Trio M Freewheels Into Piedmont Piano

PHOTO COURTESY MARC POKEMPNER

Trio M plays an array of musical styles.


This jazz supergroup is more than the sum of its superlative parts.

A jazz supergroup that convenes all too rarely, Trio M is a collective ensemble featuring pianist and UC Berkeley professor Myra Melford, bassist and UC San Diego professor Mark Dresser, and New York drummer Matt Wilson, whose numerous teaching commitments include a founding faculty position at the San Francisco Conservatory’s Roots, Jazz and American Music program.

The lofty academic perches indicate the esteem these master improvisers have earned as composers and bandleaders, and Trio M is a setting for some of their most freewheeling work. The group returns to Oakland on Saturday, Nov. 16, for performance at Piedmont Piano.
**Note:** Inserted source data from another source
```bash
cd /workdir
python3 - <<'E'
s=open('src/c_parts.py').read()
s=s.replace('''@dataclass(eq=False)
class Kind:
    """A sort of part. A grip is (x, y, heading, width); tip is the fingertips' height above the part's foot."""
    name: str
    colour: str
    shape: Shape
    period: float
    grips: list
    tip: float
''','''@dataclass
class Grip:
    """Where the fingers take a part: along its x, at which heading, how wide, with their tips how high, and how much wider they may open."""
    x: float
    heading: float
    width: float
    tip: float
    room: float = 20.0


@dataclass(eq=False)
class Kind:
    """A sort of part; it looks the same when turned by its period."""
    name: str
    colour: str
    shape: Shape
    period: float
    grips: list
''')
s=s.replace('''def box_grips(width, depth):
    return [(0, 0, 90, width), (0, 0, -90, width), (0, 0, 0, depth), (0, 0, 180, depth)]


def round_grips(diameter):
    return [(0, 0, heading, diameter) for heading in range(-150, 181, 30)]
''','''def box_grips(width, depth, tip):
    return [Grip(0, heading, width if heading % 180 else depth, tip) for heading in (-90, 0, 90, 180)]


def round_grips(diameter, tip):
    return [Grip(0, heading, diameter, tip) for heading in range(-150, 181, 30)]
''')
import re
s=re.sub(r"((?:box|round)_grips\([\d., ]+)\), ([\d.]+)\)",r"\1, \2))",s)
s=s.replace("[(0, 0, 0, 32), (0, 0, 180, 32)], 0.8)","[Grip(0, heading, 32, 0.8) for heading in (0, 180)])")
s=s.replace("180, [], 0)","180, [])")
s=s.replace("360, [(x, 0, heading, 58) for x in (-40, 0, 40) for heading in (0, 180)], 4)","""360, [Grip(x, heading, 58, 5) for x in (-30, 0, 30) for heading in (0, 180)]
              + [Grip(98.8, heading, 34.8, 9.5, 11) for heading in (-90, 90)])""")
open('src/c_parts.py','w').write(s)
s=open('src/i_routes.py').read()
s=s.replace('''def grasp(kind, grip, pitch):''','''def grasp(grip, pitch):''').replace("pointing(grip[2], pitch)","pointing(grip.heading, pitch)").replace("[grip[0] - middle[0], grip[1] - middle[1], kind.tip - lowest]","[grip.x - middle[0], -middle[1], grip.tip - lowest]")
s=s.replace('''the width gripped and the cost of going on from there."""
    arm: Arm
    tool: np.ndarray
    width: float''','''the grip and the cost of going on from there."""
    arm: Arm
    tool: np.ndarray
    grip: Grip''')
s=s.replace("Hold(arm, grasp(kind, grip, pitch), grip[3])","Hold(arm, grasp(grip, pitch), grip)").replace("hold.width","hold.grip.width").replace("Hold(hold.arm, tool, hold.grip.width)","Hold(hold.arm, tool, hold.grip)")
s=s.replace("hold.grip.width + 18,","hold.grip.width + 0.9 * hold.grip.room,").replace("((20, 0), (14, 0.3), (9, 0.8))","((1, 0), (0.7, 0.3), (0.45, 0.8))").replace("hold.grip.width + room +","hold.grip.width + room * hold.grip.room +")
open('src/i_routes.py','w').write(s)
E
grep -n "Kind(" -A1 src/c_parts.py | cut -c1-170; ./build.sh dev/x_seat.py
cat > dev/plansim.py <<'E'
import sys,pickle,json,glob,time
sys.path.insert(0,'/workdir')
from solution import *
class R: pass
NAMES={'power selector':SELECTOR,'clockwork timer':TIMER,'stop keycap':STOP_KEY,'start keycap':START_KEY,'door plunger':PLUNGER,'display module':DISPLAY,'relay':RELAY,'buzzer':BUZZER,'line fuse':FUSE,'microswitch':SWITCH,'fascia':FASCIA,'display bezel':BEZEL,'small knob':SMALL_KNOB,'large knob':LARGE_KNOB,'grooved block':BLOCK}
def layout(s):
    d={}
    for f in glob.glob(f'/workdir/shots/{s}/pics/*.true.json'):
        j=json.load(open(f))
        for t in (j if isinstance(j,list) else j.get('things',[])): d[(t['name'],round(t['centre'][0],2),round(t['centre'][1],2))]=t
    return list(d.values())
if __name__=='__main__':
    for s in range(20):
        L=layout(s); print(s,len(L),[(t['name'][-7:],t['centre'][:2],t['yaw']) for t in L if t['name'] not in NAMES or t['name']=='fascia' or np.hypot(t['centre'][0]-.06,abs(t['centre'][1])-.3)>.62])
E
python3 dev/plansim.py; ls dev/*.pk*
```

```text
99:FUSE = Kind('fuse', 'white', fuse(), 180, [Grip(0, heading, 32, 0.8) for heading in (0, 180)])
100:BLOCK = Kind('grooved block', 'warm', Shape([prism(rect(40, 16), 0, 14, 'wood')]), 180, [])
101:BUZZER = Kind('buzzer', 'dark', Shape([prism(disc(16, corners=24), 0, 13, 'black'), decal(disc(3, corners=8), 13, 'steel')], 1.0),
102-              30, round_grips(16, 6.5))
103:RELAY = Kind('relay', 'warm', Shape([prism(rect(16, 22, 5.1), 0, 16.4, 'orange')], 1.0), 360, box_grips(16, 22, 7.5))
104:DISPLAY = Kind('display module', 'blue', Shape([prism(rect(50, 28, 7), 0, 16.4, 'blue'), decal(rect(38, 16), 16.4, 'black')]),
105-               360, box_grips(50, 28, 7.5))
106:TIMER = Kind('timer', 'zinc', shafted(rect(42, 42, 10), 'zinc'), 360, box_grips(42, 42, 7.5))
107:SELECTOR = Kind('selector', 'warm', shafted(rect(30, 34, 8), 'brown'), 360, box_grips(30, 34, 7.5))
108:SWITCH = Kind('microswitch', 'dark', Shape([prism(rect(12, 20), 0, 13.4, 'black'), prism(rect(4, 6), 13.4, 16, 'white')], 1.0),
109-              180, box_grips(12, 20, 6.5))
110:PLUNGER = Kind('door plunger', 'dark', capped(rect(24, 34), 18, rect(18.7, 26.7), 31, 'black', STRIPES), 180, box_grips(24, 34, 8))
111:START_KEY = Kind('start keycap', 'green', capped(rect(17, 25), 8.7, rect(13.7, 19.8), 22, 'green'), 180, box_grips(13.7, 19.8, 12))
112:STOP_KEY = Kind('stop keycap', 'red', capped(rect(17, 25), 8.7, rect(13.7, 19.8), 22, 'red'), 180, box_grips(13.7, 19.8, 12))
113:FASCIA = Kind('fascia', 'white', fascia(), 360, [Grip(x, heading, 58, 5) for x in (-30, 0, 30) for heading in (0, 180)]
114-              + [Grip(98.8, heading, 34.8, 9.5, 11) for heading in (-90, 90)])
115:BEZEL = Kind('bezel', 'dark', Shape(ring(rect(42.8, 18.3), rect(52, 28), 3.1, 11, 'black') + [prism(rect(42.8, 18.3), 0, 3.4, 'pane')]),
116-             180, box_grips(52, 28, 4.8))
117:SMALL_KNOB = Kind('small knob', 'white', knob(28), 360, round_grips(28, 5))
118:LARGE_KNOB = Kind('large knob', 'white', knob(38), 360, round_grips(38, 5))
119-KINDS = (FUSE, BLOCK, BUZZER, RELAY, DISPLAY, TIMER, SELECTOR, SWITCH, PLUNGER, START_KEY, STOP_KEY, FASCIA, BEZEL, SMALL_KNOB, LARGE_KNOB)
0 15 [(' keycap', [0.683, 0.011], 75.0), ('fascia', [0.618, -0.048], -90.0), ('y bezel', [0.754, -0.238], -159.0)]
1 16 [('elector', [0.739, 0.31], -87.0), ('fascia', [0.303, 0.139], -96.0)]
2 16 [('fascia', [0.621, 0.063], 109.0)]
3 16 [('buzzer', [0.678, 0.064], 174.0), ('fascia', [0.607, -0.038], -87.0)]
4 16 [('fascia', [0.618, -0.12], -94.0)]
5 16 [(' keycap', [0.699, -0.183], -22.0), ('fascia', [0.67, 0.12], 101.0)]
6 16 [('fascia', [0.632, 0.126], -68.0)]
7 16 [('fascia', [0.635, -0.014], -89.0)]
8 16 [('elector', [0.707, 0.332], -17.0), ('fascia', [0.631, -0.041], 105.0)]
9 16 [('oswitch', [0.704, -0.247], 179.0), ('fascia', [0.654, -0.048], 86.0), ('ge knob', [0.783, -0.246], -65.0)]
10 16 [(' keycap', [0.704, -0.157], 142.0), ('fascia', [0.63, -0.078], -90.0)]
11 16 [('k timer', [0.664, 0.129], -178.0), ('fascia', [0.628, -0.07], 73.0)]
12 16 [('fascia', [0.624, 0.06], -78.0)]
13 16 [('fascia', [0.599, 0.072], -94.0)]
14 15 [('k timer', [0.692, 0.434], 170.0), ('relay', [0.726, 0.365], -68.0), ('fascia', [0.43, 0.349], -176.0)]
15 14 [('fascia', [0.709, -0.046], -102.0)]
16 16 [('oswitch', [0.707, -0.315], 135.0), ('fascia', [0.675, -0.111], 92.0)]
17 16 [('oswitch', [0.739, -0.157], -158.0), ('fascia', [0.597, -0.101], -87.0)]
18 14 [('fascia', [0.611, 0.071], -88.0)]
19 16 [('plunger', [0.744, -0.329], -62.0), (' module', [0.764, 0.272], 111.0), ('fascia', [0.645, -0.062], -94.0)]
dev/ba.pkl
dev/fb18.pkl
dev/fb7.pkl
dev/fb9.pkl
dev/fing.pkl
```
The group’s second and most recent album, 2012’s The Guest House (Enja/Yellowbird, 2012), was conceived in the East Bay as the sonic manifestation of a project with jazz enthusiast Paul Canales, then chef for Oliveto (and now ensconced at his Uptown restaurant Duende). In preparation for a grand evening of music and food, the players exchanged musical ideas with the kitchen maestro, who in turn sent them photos of dishes he developed in response to their new tunes.

The resulting music encompasses a wide array of moods and textures. Steeped in the modern jazz continuum and deeply versed in avant-garde strategies, the unit can lock into a gospel groove or explore slippery bitonal harmonies. Wilson is among jazz’s most playful and loose-limbed drummers, a musician who finds constant delight in the music’s ebb and flow. He positively revels in the company of musicians as deep and resourceful as Melford and Dresser. Jazz is rife with disappointing all-star sessions lacking chemistry, or a sense of soul-bearing communication. Somehow, Trio M is more than the sum of its superlative parts.

Trio M., 8 p.m. Saturday, Nov. 16, Piedmont Piano, 1728 San Pablo Ave., Oakland, $20, www.piedmontpiano.com.